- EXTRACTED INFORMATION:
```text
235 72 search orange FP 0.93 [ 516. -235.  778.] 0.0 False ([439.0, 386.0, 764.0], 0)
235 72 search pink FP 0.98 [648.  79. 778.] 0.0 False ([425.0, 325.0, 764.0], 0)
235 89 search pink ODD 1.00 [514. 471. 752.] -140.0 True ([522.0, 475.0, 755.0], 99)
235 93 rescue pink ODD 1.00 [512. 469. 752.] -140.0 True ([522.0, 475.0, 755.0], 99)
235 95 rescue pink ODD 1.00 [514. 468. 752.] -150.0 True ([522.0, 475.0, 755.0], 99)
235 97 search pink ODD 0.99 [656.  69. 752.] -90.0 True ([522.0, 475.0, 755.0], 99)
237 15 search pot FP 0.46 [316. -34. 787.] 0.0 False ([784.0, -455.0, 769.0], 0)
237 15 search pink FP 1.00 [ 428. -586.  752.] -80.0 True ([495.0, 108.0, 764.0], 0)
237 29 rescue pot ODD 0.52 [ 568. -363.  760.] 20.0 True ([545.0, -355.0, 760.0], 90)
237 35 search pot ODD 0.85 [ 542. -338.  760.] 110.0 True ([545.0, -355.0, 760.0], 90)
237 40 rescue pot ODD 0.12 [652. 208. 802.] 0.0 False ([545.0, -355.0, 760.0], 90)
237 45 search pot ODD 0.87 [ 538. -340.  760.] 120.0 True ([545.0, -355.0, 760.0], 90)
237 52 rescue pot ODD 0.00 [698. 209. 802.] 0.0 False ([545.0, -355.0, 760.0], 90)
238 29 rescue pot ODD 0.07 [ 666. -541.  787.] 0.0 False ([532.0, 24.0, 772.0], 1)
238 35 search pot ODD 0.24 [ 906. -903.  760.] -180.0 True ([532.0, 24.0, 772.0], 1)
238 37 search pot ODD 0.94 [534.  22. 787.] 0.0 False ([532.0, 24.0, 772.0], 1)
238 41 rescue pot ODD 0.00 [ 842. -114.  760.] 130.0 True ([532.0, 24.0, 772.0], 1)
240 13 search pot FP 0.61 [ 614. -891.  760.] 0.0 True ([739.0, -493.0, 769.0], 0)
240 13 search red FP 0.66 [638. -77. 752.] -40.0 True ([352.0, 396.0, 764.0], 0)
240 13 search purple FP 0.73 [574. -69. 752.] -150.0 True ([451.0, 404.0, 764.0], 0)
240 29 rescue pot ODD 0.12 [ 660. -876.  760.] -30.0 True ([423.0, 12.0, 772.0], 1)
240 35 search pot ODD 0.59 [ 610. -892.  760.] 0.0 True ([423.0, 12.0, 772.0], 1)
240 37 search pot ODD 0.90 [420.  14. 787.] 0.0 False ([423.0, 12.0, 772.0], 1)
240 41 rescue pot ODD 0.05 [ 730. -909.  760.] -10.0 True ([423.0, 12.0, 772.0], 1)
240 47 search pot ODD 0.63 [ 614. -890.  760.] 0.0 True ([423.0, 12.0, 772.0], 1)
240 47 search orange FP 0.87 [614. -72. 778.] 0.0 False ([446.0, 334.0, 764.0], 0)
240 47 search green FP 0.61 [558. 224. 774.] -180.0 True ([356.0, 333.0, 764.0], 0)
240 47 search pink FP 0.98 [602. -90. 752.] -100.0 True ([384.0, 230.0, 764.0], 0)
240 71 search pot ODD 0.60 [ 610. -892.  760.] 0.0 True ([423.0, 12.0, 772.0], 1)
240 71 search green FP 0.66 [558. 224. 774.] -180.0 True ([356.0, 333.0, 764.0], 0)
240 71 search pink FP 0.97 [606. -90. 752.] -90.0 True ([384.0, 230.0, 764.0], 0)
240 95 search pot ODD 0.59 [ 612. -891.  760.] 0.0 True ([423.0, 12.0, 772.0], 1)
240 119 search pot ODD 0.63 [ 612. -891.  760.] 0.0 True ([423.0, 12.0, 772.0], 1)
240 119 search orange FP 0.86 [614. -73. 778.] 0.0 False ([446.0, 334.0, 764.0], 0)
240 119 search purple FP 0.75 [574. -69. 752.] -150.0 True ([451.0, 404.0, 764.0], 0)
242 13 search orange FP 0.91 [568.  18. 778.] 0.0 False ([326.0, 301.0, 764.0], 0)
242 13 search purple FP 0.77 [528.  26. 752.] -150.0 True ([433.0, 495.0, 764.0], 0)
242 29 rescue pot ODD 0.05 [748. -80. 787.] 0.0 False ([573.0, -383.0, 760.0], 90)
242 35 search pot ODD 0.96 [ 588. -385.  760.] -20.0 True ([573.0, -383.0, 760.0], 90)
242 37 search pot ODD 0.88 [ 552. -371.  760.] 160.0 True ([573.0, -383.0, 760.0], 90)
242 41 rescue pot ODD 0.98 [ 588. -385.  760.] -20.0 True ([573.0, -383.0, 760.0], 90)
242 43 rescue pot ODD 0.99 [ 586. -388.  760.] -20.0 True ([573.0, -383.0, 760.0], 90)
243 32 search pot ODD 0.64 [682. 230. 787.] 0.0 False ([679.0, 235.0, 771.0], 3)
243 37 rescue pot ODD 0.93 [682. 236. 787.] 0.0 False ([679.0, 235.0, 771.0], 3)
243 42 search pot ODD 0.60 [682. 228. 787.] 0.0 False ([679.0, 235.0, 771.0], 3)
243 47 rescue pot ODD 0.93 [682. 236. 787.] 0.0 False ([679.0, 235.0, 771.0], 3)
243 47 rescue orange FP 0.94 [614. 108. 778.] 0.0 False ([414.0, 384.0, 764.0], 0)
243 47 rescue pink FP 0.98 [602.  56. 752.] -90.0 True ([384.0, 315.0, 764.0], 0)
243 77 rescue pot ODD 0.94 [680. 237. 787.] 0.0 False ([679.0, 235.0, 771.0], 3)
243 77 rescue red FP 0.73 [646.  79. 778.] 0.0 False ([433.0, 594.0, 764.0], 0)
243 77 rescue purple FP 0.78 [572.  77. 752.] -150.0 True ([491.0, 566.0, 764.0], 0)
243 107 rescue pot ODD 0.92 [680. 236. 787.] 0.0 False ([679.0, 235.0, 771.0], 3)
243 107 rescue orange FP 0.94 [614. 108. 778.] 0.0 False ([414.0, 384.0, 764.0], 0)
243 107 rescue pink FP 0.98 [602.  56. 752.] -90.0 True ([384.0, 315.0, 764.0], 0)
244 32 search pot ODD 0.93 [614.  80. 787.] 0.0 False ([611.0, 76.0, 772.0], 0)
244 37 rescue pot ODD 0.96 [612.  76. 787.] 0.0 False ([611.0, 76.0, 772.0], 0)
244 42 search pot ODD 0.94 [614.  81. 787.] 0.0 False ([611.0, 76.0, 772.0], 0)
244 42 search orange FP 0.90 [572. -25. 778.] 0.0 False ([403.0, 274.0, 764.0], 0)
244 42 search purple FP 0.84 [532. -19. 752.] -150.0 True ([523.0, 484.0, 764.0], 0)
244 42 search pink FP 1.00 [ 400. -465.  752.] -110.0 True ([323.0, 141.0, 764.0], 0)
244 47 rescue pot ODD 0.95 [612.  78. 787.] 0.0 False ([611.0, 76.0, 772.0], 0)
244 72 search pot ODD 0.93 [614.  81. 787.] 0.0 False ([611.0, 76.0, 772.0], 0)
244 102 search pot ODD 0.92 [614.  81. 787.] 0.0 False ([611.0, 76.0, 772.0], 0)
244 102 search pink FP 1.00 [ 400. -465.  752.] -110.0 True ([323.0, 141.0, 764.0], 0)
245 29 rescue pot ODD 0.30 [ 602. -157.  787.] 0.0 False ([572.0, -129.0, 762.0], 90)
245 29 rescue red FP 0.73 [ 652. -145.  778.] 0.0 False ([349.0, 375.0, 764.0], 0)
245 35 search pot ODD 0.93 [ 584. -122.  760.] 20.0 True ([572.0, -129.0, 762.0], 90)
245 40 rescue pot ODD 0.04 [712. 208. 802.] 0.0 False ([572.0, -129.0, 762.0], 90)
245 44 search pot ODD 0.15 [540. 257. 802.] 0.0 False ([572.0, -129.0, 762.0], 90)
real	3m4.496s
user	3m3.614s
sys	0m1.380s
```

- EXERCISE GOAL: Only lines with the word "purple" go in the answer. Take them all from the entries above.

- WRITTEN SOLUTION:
240 13 search purple FP 0.73 [574. -69. 752.] -150.0 True ([451.0, 404.0, 764.0], 0)
240 119 search purple FP 0.75 [574. -69. 752.] -150.0 True ([451.0, 404.0, 764.0], 0)
242 13 search purple FP 0.77 [528.  26. 752.] -150.0 True ([433.0, 495.0, 764.0], 0)
243 77 rescue purple FP 0.78 [572.  77. 752.] -150.0 True ([491.0, 566.0, 764.0], 0)
244 42 search purple FP 0.84 [532. -19. 752.] -150.0 True ([523.0, 484.0, 764.0], 0)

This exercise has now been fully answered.